Families mourned the fate of their loved ones, while unidentified remains stacked up in morgues. But with the advent of the ICMP program in late 2001, more than 3,000 people have been identified using DNA analysis, compared to just a handful before. Bacon believes the program can work in Iraq.
Despite the differences in the countries' size, climate and culture, plenty of similarities remain. Like Bosnia, the remains date back for years and many are buried far from their homes.
In Iraq, the graves contain as many as 10,000 corpses, and are spread from Mosul and Kirkuk in the north to Basra in the south.
Some graves date to the early 1980s, although most victims were Kurds killed in 1988 or Shiites slain after a failed uprising after the 1991 Gulf War.
While Bouckaert won't say how many mass graves might scar Iraq, Human Rights Watch has documented several dozen. Most were identified by massacre survivors and by farmers and shepherds who were afraid to come forward while Hussein was in power.
In 1988, under the direction of Ali Hassan Al-Majid, also known as "Chemical Ali," about 100,000 Kurds were rounded up in the north and bused to the south for execution, Bouckaert says.
In the 1991 repression, local government leaders in places like Hilla, Karbala and Najaf directed the terror campaign. According to survivor accounts and forensic evidence, victims were often blindfolded, their hands bound behind their backs. They were bused to pits, pushed inside and machine gunned.
Some families desperate to determine their loved ones' fates have bulldozed mass graves, scattering the remains.
"In those cases, it's hard to find whole skeletons, so they're hard to identify, and there's no systematic attempt to gather and preserve evidence," Bouckaert says.
Coalition troops, who come under attack almost daily, have done little to secure and preserve the sites. But pressure is growing to address the mass graves.
"I think it should be done as soon as possible. It really cannot wait," said Monique Crettol of the International Committee of the Red Cross, who recently returned from an assessment in Iraq.

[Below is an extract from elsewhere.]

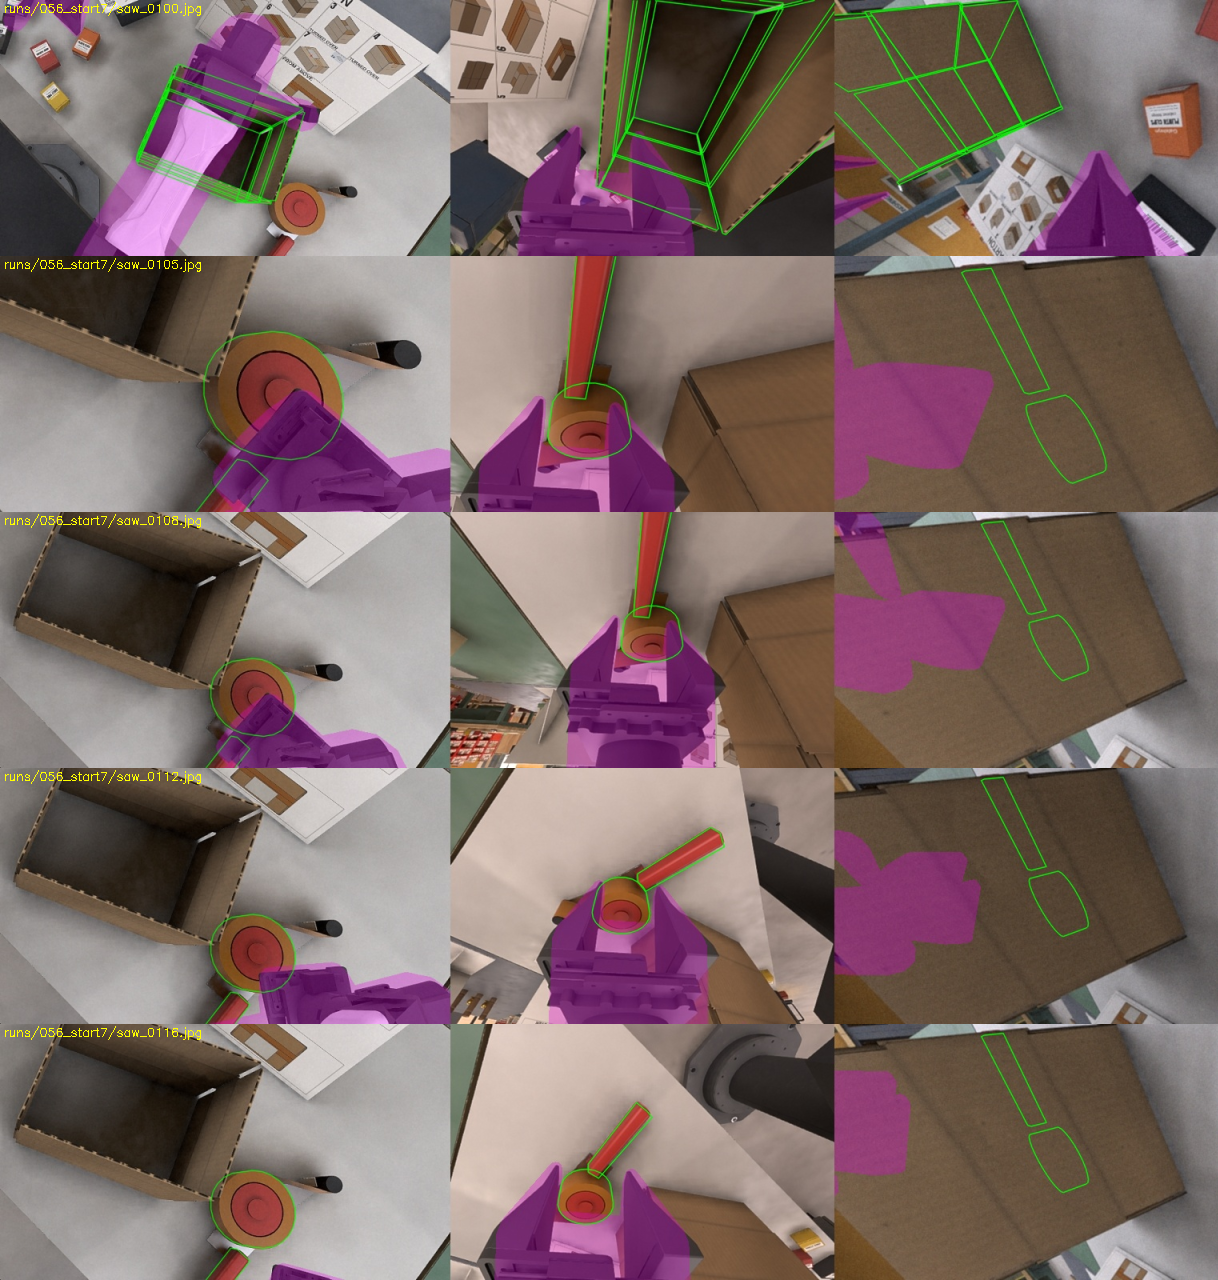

Crettol says the ICRC hopes to develop a system to compile information about those who are missing, and it has a unit that trains Iraqis in forensic techniques.
Hamid al-Bayati, head of the London office of the Supreme Council for Islamic Revolution in Iraq, the largest Iraqi Shiite organization, says Iraqis are desperate for help in identifying bodies and collecting evidence.
Al-Bayati lost two family members after the 1991 uprising and can't find a trace of them.
Al-Bayati is a board member of INDICT, a British group that has pushed for an international tribunal since 1996. He has identified a dozen top officials responsible for the massacres.
Until international assistance comes, Iraqis founder. Al-Bayati says that on a recent trip to Iraq he saw a woman standing before several bodies laid out on the ground, asking for help to identify which were her family members.
To help, the State Department has championed the ICMP's possible involvement with a DNA analysis program in Iraq. The State Department contributes about half of ICMP's budget and Secretary of State Colin Powell supports expanding the program beyond the Balkans.
"Collecting forensic evidence and identifying the missing is important to have Iraq move forward in the interest of justice and reconciliation," said Jeff Jamison of the State Department's Bureau of Democracy, Human Rights and Labor.
For the program to work, up to 1-million relatives of the missing would have to donate a drop of blood, which would undergo DNA analysis at the ICMP's labs in Bosnia. Bone samples from victims would be analyzed and the results of both would be run through a computer in search of a match.
For Bouckaert of Human Rights Watch, last month's visit from the ICMP "was one of the most hopeful days I had in Iraq, after a lot of disappointment."
Without a systematic effort to identify the remains, he says, few people will walk away with a body they believe is their relative.
"The vast majority are going to end up in a great pile of bones," he said.